If the kids from “Glee” went to the high school from Prom Night, the result would be Stage Fright. Director Jerome Sable (who adapted Stage Fright from his short “The Legend of Beaver Dam”) is clearly a fan of the classic slasher films, yet the cast of Stage Fright breaks into song every chance they get. The musical numbers coupled with the choreography of Paul Becker (no stranger to horror choreography with credits that include Cabin in the Woods, The Wicker Man, and Sucker Punch) makes Stage Fright an amusing little mash-up of two distinctly different types of movies. Stage Fright hits all the stereotypes and tropes of each respective genre, creating a very purposeful parody of both.
The whole plot of Stage Fright is a tribute to The Phantom of the Opera, right down to the title of the play which the camp selects to perform, but the influence of classic films does not stop with that. There are a ton of fun and sneaky references to other movies in Stage Fright; it’s one of those movies that will be most enjoyed by loyal fans of horror movies and Hollywood musicals, because it contains nods to several films from both canons, both visually and musically. It’s a bit like “The Simpsons” in that it gets funnier as the knowledge base of the viewer grows, and subsequent views will undoubtedly reveal even more sly little winks. It’s all part of Stage Fright‘s master plan to pay tribute to what has come before, and it accomplishes it in the most original way possible.

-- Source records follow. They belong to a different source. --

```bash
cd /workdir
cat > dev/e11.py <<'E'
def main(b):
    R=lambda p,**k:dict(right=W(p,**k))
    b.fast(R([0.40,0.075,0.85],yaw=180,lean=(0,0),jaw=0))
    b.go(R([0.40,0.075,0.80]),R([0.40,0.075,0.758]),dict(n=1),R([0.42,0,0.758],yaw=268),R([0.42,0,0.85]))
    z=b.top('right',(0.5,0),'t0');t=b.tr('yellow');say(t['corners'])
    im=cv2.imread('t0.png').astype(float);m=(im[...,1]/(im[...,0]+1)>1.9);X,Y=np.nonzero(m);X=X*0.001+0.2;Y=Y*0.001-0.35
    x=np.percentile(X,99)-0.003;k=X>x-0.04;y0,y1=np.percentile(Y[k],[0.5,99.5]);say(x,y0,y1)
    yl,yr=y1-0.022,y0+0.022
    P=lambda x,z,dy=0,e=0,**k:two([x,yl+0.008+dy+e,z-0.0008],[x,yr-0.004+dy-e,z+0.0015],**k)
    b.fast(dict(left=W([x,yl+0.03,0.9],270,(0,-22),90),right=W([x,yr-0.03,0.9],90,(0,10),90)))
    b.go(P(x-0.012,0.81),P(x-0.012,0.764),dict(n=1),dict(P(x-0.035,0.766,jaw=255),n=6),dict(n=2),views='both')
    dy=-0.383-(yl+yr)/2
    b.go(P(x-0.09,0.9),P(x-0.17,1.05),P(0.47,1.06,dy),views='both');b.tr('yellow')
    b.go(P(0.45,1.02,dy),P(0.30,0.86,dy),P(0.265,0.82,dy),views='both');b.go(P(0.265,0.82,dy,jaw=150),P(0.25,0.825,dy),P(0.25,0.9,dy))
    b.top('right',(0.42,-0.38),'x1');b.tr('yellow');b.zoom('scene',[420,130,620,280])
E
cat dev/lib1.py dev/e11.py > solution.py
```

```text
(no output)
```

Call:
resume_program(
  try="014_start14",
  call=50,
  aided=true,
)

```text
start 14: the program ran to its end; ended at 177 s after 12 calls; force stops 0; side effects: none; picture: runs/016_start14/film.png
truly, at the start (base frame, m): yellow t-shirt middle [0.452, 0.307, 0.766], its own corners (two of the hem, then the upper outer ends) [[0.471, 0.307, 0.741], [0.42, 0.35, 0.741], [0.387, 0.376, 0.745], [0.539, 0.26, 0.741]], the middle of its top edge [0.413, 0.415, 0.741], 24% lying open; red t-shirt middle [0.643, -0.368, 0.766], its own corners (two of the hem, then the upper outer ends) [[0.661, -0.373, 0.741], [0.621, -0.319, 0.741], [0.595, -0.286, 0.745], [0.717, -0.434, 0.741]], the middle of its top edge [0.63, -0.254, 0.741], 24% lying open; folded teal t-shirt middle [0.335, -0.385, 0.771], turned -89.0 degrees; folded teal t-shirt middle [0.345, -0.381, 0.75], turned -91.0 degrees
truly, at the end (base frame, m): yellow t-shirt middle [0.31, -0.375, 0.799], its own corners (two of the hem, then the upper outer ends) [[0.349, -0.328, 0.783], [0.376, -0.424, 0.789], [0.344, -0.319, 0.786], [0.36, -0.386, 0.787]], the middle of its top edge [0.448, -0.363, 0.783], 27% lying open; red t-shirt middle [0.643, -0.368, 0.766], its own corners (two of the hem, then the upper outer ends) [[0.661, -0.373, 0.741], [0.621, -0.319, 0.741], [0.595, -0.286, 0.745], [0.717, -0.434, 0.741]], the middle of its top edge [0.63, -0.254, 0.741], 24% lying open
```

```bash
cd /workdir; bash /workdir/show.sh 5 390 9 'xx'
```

The reason for beginning this review with a disclaimer is this: Stage Fright is not for everyone. Personally, I thought it was great. It does have issues, but the merging of two distinct genres that I love into one cohesive film was enough for me to overlook them. People who don’t have the same appreciation for campy musicals may not agree. Those who do love to see people literally singing their guts out, Stage Fright is for you.
As a fan of classic slasher movies, Jerome Sable made a point of doing Stage Fright‘s special effects the old fashioned way, using practical, in-camera tricks. For help with this, the director enlisted the services of special makeup effects designer David Scott, the man who did the effects for the Resident Evil movies and the Dawn of the Dead remake. There is plenty of carnage in Stage Fright, and the kills are fun throwbacks to the age of the splatter flick. Some are typical, using standard implements like knives to slit throats and such, while others are more creative (there’s a light bulb scene that makes Oculus‘ light bulb scene look like a puppet show), but it’s all gruesomely well done. The visual effects hold up the horror end of the bargain in Stage Fright‘s horror/musical hybrid.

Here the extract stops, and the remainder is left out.